White House adviser Elizabeth Warren said her meetings with investors and bank executives are going well, helping to give the financial industry a better sense of the new Consumer Financial Protection Bureau’s direction and priorities.
“I have really been on the road,” Warren told CNBC, noting that she’s been traveling the country meeting with community bankers, consumer advocates, chief executives of the largest financial firms and buy-side investors. Warren said she has discussed the agency’s approach to regulation and outlined its likely first steps “to make it really clear where we’re headed.”
With that, no one should be mistaken about the direction the consumer bureau is going, she said.
“These have been really good conversations,” Warren added.
Warren, whom President Barack Obama tapped in September to launch the new Consumer Financial Protection Bureau, also said the agency will focus on helping smaller banks thrive by focusing on regulations that should level the playing field between big banks and smaller, community banks.
In addition, she said the agency, which has been a target of conservative Republicans seeking to scale back some of the bureau’s wide powers over credit cards and mortgages, is not a partisan agency.

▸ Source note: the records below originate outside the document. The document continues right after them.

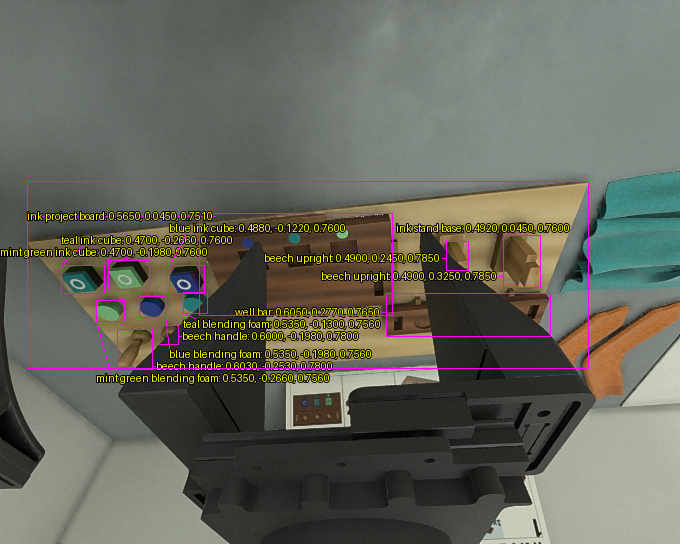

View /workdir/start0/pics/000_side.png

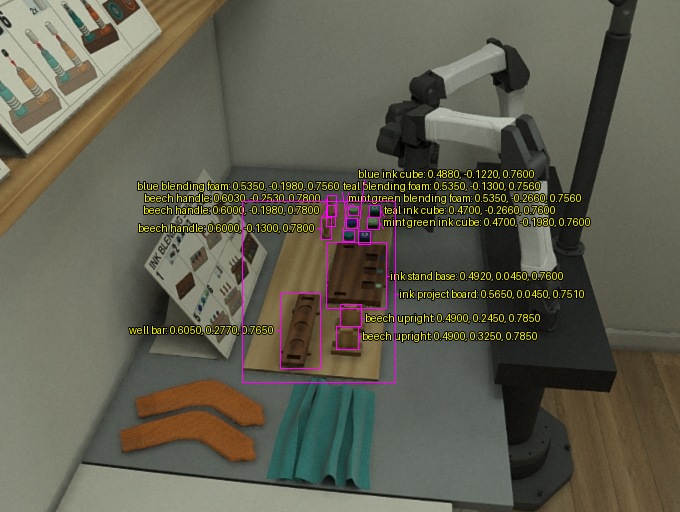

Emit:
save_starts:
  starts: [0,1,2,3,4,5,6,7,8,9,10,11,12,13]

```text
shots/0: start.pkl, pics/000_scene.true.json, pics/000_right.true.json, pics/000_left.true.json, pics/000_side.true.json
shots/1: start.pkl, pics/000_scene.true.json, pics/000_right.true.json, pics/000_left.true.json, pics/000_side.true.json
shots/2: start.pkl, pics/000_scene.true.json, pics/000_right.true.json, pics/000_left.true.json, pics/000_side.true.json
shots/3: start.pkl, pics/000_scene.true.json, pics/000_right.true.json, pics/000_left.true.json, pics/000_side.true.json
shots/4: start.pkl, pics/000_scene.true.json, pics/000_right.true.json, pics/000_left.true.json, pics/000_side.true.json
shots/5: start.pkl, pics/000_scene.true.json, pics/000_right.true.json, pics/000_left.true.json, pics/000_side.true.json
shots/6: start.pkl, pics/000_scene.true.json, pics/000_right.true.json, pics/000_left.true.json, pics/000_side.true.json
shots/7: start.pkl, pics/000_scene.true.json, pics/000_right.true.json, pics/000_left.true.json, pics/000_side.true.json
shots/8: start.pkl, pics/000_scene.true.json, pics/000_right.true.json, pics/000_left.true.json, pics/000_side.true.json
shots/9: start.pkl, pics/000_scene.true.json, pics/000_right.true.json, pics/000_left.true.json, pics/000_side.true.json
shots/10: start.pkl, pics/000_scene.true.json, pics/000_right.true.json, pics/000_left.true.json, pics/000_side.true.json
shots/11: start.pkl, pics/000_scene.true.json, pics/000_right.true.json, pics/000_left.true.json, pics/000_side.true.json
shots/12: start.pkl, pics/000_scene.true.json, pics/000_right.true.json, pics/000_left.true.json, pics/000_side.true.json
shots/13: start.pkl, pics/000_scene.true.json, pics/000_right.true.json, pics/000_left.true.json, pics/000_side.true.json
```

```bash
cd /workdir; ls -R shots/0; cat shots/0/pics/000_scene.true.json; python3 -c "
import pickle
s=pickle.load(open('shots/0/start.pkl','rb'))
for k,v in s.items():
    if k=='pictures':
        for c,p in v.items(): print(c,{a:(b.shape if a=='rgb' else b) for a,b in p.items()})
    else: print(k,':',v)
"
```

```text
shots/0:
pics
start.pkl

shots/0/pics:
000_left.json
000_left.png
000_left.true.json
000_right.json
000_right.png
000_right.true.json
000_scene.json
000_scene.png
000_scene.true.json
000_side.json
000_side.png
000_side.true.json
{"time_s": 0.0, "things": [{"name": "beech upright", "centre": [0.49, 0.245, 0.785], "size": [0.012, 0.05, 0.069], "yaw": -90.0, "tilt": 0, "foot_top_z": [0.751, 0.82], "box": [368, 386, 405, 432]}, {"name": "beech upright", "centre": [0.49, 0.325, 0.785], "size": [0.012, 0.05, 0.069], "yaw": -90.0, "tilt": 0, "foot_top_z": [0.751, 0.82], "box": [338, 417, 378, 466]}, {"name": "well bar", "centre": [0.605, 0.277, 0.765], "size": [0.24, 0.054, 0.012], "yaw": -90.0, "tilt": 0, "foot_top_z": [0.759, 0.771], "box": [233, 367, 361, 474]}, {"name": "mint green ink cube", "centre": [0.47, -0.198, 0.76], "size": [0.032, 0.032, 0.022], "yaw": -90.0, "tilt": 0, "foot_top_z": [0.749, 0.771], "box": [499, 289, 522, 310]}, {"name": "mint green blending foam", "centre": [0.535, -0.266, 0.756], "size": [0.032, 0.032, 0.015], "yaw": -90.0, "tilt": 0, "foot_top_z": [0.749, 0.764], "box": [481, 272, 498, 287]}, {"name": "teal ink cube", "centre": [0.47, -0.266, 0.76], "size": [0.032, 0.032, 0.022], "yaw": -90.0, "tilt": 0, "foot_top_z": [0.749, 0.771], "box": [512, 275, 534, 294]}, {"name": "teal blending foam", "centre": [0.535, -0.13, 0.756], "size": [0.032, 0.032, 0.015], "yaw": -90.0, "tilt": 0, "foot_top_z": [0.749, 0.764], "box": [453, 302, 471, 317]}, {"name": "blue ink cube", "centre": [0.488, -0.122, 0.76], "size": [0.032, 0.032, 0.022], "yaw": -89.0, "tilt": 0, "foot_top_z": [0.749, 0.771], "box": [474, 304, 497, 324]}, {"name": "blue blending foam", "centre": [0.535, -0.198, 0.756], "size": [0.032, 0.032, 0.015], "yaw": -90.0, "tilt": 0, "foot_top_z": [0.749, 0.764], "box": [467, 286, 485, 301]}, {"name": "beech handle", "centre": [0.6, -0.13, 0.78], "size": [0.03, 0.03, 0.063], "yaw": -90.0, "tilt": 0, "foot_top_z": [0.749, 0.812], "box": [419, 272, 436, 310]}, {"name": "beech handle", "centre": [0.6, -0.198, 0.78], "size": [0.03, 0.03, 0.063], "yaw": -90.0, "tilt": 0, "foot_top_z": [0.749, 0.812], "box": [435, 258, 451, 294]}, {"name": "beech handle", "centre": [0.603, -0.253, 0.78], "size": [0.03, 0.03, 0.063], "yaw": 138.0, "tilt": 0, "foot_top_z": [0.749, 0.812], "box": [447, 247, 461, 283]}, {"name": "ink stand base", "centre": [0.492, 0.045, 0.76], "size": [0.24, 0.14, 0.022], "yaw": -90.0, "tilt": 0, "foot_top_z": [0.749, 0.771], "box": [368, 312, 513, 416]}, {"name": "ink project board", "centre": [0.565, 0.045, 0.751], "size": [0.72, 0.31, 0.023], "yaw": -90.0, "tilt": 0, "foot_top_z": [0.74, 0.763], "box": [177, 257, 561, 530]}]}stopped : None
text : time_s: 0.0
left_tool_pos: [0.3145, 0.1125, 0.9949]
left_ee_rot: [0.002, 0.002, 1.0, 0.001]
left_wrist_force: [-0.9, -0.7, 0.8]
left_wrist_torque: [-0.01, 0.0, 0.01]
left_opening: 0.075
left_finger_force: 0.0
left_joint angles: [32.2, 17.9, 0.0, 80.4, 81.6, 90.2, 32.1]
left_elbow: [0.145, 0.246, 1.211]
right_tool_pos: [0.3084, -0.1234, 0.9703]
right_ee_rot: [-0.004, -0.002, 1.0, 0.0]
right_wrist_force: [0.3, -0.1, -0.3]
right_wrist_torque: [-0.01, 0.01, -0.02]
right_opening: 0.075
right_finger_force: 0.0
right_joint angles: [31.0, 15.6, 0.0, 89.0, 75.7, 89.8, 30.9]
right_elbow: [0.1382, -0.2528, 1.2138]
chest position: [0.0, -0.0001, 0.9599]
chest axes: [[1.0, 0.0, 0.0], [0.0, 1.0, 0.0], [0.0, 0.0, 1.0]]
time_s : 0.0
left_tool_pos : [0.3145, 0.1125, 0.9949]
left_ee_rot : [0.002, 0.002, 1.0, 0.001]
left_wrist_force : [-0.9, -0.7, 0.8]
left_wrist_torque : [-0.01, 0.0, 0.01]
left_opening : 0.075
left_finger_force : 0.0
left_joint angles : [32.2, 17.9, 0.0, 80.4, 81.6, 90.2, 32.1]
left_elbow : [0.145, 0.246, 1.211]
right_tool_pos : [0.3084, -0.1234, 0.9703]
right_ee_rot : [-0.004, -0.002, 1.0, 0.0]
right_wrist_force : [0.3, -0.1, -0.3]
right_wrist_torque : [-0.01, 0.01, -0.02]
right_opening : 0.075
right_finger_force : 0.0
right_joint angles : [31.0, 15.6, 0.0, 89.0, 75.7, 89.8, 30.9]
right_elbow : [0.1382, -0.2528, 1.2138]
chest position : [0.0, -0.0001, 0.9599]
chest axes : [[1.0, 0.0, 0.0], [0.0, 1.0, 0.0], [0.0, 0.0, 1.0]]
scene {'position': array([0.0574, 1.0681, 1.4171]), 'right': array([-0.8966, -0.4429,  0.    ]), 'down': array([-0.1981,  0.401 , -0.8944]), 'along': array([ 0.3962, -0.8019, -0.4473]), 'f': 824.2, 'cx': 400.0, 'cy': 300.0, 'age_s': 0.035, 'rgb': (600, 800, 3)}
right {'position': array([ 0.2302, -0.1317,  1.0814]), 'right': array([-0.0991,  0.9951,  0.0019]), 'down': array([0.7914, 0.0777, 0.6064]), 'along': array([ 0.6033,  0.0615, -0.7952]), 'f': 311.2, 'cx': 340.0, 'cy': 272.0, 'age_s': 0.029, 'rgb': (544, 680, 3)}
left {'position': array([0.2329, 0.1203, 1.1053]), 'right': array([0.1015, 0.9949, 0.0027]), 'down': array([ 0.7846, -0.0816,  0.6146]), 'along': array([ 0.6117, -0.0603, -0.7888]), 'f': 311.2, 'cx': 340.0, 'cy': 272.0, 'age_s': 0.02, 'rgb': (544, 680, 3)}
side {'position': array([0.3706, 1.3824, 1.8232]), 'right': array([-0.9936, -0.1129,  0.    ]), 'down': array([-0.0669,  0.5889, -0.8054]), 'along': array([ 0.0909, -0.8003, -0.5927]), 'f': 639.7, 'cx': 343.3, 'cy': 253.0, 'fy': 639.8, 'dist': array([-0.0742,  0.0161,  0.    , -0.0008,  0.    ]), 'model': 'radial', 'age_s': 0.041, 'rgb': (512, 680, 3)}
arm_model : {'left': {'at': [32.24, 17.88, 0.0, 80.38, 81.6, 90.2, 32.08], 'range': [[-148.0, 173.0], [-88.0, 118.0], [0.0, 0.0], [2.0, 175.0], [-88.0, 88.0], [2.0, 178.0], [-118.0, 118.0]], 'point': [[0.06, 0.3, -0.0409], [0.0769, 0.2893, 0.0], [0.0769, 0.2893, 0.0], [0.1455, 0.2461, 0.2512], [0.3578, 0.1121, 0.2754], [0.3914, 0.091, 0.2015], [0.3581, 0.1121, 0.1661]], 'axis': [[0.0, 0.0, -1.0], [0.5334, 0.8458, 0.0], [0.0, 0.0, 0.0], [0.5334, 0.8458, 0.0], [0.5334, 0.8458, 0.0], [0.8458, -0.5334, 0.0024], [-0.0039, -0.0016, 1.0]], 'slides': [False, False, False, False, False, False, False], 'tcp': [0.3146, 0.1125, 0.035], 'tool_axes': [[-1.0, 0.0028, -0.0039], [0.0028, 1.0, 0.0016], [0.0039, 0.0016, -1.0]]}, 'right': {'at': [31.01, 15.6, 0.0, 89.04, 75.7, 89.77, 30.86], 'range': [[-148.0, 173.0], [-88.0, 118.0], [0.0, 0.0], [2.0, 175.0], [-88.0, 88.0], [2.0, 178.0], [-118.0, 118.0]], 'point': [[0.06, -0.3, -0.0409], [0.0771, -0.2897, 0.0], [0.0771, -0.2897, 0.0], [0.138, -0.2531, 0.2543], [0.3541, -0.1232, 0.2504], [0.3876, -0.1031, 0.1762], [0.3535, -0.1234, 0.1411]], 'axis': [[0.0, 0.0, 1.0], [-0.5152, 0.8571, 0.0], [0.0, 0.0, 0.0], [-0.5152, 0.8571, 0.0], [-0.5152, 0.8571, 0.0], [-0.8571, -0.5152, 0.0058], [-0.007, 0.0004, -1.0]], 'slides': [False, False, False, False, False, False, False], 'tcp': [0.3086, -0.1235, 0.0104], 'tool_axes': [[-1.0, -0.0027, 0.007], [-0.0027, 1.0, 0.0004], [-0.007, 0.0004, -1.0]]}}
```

It will focus on making sure consumers have the price of financial products up front and aren’t hit with hidden fees and traps. Making the financial markets work better for the consumer is neither a Republican or Democratic thing, she said.
The financial overhaul enacted earlier this year created the consumer bureau as the nation’s first agency solely charged with protecting consumers from abusive financial products. It is still unclear who will be named director of the agency. Meanwhile, Warren will be working to get the bureau off the ground.
Warren has been busy with media interviews this week and also wrote an opinion piece in Politico, in which she suggested that the new consumer protection bureau can take concrete steps to help community banks.
Earlier this week, on MSNBC’s “The Rachel Maddow Show,” Warren said she’s surprised that some critics of the nation’s new consumer protection bureau are already trying to dismantle it before it’s fully operating.
“I have to say I’m really surprised by this move,” Warren said Monday night.
She said it took 50 years before anyone started seriously chipping away at the reforms put in place after the Great Depression.
“Now, here we’re coming out of — we hope coming out of another great recession — we’ve passed serious reform, and it’s just a matter of months until people are talking about how to undercut this new consumer financial protection agency,” she said.